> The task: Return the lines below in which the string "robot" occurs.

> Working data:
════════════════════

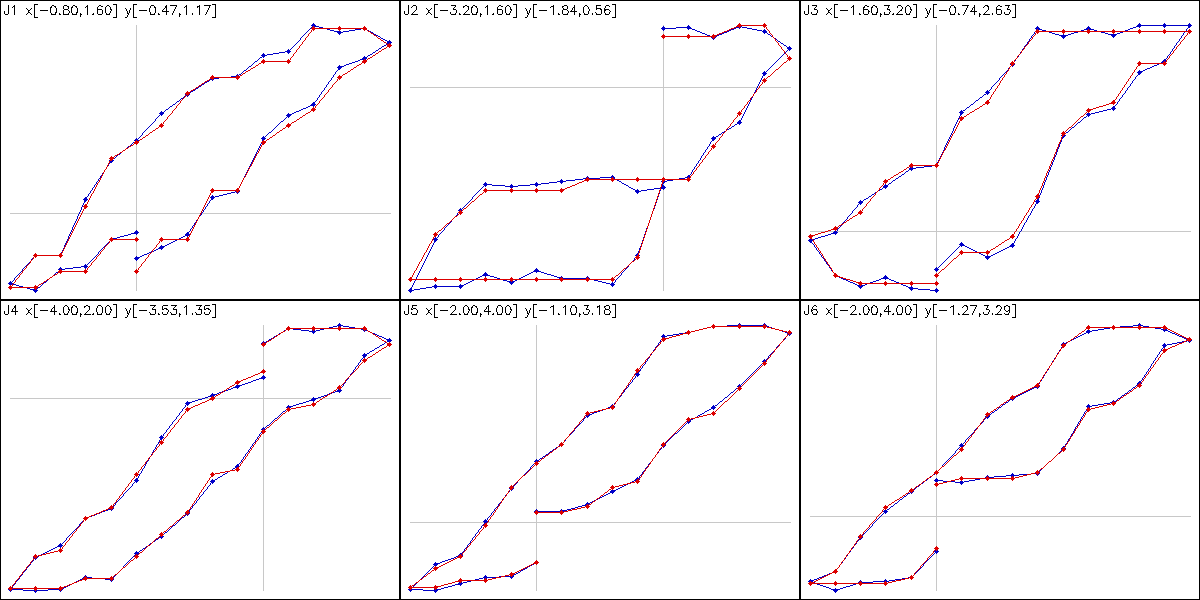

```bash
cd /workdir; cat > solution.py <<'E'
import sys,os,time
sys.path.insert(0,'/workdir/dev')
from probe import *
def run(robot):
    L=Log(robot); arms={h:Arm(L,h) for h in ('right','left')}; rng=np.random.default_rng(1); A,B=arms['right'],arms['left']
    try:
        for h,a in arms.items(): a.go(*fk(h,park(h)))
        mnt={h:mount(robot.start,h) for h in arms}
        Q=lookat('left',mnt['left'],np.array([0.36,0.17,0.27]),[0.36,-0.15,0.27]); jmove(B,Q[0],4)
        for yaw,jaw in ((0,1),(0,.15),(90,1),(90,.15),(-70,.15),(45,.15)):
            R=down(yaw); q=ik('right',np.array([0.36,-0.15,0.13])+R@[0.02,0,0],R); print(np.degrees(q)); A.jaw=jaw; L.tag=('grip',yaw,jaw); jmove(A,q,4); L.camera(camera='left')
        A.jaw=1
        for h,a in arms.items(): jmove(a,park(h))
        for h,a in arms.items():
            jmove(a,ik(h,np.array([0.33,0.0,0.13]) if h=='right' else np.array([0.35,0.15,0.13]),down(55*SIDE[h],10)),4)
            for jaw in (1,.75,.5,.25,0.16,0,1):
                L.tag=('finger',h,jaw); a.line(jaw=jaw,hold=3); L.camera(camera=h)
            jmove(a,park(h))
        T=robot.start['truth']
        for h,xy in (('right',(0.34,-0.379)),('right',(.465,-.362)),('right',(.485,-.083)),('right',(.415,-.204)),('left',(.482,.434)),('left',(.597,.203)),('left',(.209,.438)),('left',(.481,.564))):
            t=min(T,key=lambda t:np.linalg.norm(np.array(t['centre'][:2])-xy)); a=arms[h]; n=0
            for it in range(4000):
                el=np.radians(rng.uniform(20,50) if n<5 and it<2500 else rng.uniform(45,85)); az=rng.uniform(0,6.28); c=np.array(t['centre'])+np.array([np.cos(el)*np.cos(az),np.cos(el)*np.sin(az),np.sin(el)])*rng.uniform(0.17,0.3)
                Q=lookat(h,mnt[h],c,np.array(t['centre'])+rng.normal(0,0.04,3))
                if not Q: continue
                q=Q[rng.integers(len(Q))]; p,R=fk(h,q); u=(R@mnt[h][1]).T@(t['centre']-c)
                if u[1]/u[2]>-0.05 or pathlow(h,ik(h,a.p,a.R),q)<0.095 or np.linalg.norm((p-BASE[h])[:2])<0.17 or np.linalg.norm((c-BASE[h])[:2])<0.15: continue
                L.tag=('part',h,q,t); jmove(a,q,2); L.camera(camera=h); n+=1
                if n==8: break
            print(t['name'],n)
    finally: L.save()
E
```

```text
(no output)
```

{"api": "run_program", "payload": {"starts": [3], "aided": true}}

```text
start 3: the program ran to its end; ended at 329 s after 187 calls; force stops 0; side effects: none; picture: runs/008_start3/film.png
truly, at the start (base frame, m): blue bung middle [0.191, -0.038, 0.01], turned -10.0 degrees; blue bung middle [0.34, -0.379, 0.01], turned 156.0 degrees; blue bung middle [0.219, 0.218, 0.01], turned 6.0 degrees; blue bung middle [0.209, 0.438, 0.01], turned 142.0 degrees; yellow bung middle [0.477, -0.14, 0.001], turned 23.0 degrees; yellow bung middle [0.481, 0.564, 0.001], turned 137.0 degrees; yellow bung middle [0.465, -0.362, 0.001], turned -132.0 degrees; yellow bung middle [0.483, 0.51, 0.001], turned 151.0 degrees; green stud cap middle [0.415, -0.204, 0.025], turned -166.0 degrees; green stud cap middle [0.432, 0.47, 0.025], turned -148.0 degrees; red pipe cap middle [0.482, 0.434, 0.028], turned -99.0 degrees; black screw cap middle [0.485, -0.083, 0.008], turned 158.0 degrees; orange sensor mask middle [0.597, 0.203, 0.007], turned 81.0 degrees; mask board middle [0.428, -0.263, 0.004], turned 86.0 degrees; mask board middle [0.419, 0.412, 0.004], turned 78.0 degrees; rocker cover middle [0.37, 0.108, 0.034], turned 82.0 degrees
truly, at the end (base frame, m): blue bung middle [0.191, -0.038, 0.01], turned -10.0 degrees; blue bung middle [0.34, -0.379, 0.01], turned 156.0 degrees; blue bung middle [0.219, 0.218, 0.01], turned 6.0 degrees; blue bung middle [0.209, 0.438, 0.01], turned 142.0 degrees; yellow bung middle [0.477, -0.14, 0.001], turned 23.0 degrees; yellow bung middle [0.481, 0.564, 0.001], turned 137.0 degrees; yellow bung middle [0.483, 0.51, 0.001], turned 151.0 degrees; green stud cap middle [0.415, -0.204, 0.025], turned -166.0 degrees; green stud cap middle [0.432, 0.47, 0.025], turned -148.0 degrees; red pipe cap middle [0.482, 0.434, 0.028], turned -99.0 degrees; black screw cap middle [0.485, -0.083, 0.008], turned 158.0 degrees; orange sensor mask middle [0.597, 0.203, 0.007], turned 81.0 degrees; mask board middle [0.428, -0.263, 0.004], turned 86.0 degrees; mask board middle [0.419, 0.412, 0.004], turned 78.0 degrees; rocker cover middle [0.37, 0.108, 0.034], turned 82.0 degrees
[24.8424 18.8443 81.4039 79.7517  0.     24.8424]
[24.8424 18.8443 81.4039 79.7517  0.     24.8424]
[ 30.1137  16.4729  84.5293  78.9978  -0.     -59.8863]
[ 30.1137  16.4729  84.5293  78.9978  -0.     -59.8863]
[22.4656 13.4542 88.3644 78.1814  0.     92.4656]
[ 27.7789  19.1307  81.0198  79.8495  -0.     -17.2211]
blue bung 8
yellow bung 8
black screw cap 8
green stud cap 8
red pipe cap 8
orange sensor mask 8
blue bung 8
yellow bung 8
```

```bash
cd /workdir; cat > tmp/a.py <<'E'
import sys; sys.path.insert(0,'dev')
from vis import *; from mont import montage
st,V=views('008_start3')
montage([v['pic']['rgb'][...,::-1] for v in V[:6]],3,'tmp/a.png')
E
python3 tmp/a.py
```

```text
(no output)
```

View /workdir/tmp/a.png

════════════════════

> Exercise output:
def run(robot):
    L=Log(robot); arms={h:Arm(L,h) for h in ('right','left')}; rng=np.random.default_rng(1); A,B=arms['right'],arms['left']
        mnt={h:mount(robot.start,h) for h in arms}
        T=robot.start['truth']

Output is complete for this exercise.